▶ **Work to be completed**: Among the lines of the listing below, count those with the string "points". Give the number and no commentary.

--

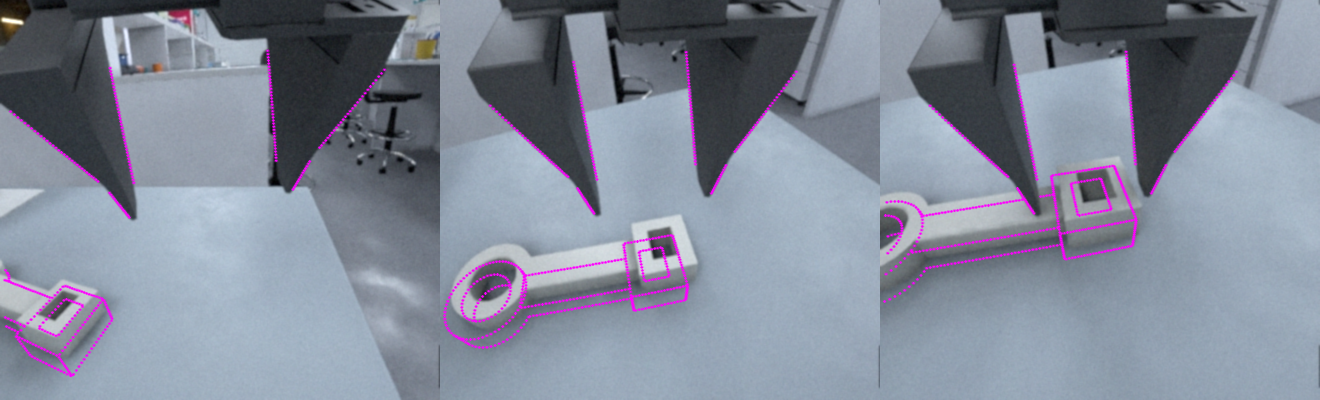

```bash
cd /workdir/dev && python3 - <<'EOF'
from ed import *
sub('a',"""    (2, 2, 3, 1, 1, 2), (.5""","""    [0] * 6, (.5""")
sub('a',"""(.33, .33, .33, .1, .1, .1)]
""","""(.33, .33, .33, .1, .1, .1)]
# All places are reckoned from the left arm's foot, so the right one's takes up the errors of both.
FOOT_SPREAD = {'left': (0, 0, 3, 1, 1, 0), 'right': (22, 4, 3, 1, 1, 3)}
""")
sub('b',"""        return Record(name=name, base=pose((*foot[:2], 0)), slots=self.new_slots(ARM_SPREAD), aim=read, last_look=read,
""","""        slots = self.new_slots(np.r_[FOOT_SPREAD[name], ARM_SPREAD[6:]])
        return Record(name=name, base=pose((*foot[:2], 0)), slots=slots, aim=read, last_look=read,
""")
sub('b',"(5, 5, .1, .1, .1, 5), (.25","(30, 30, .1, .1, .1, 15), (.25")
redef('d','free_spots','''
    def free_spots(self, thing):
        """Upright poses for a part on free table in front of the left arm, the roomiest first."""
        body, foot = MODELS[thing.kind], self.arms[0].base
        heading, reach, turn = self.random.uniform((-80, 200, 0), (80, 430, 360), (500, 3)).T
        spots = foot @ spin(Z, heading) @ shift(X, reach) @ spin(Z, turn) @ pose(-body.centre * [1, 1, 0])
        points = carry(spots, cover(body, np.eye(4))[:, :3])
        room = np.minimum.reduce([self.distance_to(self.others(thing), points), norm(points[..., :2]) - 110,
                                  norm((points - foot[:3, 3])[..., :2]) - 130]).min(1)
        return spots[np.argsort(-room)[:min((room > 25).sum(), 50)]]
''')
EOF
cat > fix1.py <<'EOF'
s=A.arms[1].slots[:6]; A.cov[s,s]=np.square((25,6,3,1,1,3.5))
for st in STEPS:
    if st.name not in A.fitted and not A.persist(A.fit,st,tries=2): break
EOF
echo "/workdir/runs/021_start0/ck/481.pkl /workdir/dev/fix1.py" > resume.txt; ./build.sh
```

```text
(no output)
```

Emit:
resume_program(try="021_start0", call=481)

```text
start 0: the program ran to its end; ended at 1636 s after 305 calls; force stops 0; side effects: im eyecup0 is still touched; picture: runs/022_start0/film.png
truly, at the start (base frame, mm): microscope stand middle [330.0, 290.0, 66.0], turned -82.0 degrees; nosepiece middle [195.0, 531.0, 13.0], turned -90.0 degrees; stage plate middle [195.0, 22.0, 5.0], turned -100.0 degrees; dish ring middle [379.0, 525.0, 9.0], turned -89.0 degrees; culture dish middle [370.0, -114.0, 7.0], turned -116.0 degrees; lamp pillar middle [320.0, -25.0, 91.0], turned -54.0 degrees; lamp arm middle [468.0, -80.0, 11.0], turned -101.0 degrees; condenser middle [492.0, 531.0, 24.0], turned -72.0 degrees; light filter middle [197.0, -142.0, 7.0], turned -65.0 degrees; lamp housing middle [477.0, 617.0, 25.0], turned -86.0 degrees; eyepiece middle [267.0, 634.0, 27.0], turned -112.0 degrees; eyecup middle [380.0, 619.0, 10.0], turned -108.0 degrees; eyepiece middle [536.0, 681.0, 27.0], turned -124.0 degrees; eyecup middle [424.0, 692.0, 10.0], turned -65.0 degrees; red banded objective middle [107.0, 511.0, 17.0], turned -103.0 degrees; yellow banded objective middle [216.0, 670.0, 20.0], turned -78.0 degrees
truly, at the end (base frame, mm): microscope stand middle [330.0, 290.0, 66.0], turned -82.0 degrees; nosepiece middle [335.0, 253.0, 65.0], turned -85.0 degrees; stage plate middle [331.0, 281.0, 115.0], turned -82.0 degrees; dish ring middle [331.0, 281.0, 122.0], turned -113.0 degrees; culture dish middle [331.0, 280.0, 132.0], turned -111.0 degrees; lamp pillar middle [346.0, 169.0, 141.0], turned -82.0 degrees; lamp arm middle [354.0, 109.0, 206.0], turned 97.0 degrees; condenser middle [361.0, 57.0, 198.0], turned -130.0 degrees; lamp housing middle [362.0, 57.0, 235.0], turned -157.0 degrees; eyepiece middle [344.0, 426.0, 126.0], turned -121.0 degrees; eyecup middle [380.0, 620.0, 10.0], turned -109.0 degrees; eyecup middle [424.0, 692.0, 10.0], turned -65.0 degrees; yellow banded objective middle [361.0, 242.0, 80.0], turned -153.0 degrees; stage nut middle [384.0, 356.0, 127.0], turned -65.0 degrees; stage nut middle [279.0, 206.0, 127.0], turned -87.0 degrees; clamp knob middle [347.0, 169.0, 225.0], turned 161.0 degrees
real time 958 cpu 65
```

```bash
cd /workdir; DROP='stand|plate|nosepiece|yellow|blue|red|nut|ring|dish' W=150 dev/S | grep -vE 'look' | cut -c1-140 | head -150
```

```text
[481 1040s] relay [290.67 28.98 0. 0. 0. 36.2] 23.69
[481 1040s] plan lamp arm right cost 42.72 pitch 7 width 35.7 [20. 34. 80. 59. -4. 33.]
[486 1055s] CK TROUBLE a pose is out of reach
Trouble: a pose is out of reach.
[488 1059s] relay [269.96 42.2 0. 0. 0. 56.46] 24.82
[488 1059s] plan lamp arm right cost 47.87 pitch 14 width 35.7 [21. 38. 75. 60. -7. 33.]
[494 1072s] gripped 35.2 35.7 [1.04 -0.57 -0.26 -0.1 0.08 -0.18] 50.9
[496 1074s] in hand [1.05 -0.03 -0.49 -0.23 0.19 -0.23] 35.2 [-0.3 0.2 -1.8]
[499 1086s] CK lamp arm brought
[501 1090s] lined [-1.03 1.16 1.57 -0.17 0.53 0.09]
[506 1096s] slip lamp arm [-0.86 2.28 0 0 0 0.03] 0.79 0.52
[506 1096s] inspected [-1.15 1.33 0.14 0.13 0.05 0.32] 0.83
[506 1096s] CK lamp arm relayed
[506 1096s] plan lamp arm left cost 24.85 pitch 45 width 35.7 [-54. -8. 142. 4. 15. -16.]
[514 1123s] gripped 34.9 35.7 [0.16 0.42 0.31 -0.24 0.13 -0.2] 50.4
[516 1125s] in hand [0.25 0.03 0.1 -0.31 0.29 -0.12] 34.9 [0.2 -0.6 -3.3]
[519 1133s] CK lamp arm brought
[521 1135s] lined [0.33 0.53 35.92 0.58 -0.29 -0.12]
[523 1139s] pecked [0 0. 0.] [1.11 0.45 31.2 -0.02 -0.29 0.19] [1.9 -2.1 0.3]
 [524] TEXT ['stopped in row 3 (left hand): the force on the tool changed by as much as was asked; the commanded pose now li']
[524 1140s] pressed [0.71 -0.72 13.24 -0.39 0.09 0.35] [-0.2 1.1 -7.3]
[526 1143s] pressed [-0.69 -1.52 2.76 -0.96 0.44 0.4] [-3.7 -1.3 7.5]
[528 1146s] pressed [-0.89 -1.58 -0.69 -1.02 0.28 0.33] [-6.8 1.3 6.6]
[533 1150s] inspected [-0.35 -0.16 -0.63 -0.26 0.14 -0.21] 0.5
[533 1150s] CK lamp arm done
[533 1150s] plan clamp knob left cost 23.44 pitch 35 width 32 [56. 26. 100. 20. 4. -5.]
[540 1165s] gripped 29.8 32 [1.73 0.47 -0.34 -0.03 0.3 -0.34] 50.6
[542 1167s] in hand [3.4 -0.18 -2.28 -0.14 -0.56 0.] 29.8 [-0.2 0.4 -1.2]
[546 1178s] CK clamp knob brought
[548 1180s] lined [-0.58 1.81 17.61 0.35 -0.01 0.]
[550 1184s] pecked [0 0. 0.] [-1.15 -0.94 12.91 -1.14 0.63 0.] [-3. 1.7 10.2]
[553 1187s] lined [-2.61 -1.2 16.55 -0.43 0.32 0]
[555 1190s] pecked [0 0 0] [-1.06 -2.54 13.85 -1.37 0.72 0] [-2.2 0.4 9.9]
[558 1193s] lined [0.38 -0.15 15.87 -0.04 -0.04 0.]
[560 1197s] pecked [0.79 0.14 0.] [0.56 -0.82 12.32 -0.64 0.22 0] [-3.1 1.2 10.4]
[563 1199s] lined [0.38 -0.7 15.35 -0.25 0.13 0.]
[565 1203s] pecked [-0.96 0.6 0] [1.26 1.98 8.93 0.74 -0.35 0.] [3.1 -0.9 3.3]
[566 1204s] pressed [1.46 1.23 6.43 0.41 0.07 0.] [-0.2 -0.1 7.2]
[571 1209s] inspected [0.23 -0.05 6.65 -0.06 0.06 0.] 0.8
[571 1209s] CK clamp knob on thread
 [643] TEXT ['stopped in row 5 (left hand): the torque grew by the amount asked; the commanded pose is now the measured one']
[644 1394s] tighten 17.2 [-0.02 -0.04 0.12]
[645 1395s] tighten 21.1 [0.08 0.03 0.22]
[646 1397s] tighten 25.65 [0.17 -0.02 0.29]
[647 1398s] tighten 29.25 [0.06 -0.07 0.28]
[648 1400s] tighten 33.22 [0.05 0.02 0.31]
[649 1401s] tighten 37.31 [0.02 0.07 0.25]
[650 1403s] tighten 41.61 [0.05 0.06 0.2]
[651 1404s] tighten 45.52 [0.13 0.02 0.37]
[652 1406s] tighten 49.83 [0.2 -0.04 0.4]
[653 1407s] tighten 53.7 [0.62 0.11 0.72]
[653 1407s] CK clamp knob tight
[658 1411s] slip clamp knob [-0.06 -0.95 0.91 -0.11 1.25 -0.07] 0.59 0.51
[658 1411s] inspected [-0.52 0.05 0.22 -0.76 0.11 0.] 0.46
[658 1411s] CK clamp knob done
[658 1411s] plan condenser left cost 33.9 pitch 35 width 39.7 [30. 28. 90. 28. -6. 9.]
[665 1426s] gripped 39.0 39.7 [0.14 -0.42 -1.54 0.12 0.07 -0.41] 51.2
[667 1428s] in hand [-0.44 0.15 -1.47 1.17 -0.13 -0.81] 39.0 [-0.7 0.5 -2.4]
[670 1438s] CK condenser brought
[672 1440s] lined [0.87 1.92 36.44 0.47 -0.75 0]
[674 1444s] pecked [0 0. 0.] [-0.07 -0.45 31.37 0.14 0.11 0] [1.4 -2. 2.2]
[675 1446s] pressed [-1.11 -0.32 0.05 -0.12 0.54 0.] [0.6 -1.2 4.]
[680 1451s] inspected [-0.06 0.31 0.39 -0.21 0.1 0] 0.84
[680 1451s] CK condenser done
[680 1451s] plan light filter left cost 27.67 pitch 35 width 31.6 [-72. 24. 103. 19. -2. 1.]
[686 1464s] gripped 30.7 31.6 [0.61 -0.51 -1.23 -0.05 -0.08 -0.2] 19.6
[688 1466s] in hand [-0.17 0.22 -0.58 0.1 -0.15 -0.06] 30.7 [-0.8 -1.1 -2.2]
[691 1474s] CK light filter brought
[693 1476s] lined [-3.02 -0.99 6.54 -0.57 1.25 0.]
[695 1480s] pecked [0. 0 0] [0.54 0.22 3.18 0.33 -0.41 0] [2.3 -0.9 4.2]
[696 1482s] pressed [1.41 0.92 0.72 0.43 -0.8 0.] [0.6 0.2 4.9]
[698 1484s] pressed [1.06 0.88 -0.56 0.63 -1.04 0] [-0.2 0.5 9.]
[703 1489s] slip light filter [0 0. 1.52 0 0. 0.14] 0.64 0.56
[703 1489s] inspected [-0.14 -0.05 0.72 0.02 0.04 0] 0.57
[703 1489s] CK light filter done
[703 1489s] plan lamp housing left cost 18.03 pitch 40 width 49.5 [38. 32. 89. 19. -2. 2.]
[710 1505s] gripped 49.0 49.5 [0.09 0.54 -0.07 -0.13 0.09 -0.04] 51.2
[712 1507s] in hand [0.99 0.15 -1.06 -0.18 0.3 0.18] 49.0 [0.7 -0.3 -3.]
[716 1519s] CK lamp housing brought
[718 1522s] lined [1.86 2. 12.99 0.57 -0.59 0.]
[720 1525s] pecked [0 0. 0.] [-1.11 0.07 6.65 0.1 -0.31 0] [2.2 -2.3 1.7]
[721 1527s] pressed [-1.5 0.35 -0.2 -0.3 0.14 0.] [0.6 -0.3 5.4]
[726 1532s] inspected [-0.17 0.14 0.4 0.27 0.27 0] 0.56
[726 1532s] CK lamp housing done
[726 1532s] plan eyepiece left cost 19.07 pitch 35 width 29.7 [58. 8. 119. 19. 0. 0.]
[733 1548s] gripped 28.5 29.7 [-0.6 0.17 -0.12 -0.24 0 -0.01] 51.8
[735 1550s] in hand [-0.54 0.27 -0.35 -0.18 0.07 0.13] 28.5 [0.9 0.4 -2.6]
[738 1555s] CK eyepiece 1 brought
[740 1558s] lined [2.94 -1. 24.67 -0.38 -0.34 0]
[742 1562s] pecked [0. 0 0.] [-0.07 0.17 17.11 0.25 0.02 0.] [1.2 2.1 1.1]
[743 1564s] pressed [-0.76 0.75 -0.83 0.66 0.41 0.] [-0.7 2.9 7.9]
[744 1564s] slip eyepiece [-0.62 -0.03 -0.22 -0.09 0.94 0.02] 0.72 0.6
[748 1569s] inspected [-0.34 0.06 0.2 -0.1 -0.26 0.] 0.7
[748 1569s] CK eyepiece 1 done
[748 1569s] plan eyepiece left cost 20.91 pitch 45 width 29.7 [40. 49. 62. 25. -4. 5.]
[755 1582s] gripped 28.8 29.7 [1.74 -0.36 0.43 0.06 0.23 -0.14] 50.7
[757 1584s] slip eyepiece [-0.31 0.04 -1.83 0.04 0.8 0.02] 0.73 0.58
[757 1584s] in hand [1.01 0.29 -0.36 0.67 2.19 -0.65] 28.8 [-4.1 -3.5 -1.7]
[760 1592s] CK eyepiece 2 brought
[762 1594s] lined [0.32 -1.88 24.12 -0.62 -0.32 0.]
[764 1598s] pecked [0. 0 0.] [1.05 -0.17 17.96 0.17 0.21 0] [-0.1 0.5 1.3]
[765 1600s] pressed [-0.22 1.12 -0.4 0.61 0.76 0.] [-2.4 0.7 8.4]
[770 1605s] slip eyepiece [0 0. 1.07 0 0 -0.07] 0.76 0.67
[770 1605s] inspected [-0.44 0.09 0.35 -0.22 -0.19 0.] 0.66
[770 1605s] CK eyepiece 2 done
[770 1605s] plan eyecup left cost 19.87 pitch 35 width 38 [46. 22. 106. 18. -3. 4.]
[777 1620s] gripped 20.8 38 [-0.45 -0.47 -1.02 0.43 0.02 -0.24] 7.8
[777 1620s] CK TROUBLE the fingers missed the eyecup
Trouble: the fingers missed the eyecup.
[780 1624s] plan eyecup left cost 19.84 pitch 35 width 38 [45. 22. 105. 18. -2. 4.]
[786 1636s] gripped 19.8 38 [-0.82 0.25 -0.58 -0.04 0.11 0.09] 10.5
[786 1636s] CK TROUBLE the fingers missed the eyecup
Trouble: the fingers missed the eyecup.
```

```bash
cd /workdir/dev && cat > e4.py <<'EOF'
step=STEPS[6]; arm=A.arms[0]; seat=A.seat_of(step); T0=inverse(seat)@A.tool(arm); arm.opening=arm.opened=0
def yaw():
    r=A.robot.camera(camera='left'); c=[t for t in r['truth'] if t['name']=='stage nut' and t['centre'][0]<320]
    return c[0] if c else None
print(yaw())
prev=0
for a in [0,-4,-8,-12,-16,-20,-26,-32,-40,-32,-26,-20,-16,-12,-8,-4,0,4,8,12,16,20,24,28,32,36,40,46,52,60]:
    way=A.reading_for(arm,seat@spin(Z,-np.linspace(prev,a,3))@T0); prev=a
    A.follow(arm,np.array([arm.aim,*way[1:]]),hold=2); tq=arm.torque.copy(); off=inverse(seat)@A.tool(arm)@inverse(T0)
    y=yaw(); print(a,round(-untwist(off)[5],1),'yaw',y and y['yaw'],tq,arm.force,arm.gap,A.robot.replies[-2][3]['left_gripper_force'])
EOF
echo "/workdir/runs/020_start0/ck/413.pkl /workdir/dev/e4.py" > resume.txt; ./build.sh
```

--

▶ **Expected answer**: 3